The Plainville, Ill., couple had filed for divorce, and was, by all appearances, amicable.

But this week, as they were taking a walk with the dog in a neighborhood on Chicago's north side, Alexander Rojo shot his wife Nancy eight times, sat down on the curb and then shot himself.

The 51-year-old Cook County Jail corrections officer had only the day before completed his 14th Chicago Marathon, which he called a "stress reliever."

"Some who knew him through work knew he'd been experiencing some difficulties in his personal life, but nothing that caused any concern," said Steve Patterson, spokesman for the sheriff's office. "They never saw any signs of distress or thought he could do anything like this. They're all stunned."
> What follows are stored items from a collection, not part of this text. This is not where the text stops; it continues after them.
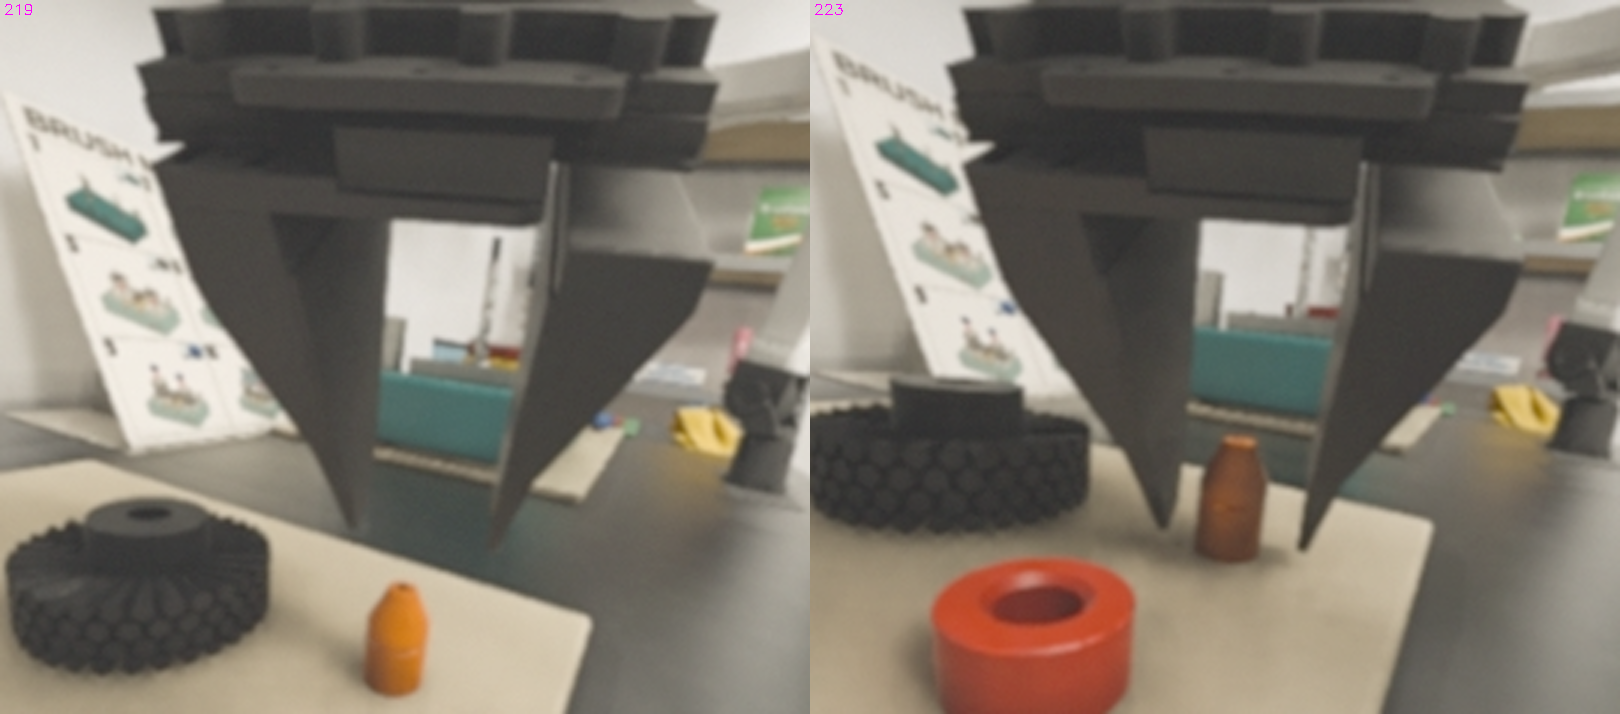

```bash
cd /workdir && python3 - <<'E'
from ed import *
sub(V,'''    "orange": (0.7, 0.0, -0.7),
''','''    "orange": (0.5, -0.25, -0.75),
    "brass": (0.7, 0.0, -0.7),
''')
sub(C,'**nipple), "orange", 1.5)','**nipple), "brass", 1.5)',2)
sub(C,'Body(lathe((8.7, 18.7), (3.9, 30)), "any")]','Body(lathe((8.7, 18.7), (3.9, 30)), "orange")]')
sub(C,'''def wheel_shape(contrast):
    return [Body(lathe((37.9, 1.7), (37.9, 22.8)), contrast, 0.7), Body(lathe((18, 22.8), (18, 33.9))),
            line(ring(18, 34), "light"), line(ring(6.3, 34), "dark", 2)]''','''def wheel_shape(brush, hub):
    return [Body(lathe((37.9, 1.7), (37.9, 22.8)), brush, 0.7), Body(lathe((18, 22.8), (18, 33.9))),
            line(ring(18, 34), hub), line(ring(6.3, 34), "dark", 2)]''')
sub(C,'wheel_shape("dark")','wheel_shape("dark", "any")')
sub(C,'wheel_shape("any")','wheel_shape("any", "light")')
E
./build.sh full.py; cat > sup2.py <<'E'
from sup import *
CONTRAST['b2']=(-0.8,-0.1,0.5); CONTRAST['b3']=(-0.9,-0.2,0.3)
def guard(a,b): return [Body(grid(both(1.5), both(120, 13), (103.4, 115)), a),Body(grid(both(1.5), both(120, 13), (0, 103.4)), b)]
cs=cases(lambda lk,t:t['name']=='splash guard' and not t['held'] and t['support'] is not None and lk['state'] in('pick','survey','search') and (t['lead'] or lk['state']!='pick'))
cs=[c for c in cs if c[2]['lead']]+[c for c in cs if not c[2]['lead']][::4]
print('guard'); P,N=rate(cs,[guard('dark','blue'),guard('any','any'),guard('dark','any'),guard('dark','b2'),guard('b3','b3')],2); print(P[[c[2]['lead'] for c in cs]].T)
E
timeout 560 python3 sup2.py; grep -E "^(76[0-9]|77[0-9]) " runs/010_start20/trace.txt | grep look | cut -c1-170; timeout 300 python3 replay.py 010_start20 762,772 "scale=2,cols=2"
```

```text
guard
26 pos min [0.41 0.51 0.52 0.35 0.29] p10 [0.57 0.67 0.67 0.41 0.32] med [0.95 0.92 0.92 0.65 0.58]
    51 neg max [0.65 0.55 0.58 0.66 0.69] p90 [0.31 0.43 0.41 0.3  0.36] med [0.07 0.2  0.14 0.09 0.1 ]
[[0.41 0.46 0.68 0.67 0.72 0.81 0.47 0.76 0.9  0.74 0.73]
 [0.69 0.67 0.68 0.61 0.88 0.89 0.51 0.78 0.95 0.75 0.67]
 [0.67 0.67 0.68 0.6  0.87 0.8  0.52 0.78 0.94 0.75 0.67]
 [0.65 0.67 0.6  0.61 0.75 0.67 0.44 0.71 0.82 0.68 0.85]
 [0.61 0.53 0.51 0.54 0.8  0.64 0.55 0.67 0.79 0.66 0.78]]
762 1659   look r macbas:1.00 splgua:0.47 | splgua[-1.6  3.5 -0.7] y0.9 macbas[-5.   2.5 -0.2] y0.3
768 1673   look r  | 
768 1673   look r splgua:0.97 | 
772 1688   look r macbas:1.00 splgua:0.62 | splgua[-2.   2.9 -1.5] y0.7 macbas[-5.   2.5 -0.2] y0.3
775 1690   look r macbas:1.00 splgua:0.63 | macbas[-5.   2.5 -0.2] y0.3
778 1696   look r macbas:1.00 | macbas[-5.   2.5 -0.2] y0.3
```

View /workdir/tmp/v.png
The Chicago Tribune reported that Nancy Rojo had been in a deep depression and could not work, and the couple had been plagued with financial problems, including two bankruptcies in 10 years.

But family and friends said the overwhelming pain of their son's suicide in 2005 -- he fatally shot himself -- had been the main trigger.

Grief experts say that the death of a child, especially a violent death like a suicide, can take a heavy toll on a marriage.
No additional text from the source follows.